A Carla Palmiere teve a gentileza de me mandar um poema de Baudelaire, em que o autor nos aconselha a estarmos sempre embriagados, para não sentirmos o fardo horrível do tempo. Ele dá realce à embriaguês pelo vinho. Se você acordar, pergunte ao vento, ou a tudo que flui, que canta, pergunte que horas são; e o vento, a vaga, o pássaro, a estrela responderão:
- é hora de embriagar-se para se libertar do tempo.
E termina indicando com que nos embriagar: vinho, poesia ou virtude.
Tudo o que vem de Baudelaire é profundo, sutil, volátil, etéreo, mas aqui o poeta vai mais longe: insinua nossa ida ao próprio interior; pretende alcançar as camadas profundas pela imagem que faz do vinho; lembra o sangue, as experiências de além-mundo ou mesmo a alegria nas festas de Dionísio. Vai longe esse Baudelaire! Ponha-o à corda solta e ele invade nossa intimidade com guiado por sua aguda intuição.
Ele fala do fardo do tempo que, para ele pessoalmente devia ser terrível: jovem ainda com a carga de pensar tão alta ou tão dentro. Mas aqui há uma contradição: se o poeta vive na própria interioridade, na interioridade não existe o tempo; não era para ele sentir esse peso; porém nisso ele é o grande poeta: não fala de si; sabe vivenciar nossas limitações; sabe pôr-se em nosso lugar e sentir os males que nos afligem, em função do tempo, ao tempo em que nos indica o quanto vive a realidade desta vida, pelo lado de fora de si mesmo.

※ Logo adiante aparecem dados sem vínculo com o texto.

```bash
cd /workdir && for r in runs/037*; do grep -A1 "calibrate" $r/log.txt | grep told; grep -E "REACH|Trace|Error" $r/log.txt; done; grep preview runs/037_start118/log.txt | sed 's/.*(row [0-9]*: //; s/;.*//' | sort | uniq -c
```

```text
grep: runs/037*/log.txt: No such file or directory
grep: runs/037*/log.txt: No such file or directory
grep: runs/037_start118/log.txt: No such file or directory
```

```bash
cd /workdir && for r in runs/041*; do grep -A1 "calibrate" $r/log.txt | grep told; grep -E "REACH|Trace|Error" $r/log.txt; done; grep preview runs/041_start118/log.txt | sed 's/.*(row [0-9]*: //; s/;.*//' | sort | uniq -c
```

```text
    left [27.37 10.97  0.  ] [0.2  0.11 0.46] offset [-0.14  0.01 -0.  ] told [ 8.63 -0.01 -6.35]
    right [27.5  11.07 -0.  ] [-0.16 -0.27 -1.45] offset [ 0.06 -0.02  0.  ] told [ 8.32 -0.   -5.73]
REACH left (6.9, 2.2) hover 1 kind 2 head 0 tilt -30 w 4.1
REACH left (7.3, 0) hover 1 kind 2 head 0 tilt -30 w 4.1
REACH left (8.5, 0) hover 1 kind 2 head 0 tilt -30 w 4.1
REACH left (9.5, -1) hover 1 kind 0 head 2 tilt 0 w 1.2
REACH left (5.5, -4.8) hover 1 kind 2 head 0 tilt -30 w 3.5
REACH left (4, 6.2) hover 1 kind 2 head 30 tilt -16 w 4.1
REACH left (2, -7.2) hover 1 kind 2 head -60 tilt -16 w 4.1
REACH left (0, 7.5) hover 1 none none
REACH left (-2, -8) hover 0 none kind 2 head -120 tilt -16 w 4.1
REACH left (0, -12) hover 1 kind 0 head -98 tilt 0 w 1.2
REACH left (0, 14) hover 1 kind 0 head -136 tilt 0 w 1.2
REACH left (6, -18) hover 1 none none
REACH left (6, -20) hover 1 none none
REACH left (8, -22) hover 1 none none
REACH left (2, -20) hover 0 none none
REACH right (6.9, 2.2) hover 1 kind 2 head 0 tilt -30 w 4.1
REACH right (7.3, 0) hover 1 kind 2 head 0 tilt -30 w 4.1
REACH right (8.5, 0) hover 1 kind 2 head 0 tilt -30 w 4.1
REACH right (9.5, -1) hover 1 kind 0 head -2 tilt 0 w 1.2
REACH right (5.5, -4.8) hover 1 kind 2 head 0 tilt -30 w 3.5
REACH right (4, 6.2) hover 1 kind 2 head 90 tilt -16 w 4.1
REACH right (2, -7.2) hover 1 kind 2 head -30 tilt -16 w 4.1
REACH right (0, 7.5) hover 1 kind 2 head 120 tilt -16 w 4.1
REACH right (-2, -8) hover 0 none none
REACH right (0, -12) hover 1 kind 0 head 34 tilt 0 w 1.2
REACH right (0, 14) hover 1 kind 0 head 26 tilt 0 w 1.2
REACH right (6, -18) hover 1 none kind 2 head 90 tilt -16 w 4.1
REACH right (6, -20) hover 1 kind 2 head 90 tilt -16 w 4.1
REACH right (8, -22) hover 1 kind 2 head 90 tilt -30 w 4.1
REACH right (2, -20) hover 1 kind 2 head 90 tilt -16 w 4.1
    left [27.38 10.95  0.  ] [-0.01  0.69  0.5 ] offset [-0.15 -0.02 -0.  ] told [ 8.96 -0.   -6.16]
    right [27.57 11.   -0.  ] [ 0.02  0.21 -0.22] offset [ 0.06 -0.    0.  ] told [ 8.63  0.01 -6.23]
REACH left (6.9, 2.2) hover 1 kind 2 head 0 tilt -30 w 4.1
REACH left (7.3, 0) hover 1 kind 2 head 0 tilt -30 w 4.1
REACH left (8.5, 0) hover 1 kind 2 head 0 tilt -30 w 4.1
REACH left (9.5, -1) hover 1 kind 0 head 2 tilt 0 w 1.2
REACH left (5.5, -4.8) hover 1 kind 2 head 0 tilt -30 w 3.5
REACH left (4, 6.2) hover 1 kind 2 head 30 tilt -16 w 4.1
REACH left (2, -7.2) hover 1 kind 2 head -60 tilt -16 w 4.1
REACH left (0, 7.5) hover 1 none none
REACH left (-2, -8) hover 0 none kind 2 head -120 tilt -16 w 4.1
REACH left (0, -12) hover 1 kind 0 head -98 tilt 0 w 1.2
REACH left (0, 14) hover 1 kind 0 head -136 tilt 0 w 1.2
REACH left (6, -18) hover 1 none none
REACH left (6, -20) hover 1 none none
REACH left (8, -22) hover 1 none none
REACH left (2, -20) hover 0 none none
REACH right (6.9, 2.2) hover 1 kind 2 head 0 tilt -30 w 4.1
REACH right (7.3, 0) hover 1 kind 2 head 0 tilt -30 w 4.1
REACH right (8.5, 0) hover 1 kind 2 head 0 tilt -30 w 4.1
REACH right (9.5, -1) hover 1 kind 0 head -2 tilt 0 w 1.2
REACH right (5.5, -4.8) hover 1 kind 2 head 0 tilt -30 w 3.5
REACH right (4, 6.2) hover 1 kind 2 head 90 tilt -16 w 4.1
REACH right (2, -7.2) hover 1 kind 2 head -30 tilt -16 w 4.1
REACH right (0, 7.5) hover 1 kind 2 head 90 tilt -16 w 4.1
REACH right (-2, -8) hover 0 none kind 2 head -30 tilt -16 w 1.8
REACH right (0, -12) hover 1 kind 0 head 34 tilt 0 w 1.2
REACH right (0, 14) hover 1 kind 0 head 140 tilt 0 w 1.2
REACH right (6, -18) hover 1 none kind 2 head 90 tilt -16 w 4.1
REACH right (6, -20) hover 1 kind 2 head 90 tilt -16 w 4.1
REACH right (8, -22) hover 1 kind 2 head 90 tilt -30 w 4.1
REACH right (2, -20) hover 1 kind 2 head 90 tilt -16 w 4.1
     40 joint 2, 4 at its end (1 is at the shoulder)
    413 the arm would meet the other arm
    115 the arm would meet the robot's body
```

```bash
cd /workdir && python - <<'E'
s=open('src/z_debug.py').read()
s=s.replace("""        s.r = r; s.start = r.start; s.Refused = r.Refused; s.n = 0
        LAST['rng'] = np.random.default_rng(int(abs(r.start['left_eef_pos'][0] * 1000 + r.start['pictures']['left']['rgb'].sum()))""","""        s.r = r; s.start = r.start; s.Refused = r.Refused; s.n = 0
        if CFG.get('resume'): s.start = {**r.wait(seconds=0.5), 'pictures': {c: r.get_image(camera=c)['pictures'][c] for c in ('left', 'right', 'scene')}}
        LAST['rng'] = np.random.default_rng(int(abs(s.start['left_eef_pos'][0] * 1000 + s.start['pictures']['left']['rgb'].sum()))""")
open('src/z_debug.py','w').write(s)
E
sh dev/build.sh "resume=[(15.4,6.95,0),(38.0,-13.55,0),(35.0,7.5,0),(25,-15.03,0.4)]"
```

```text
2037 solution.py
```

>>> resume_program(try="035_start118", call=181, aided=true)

Essa idéia de peso aparece também em seu delicioso poema “O Albatroz” que, com as asas encharcadas, não consegue alçar vôo. Prometo voltar a esse poema porque é de uma atualidade impressionante. O poeta é o albatroz que vai buscar, dentro de si mesmo, o alimento com que nutrir sua obra de tanta sensibilidade.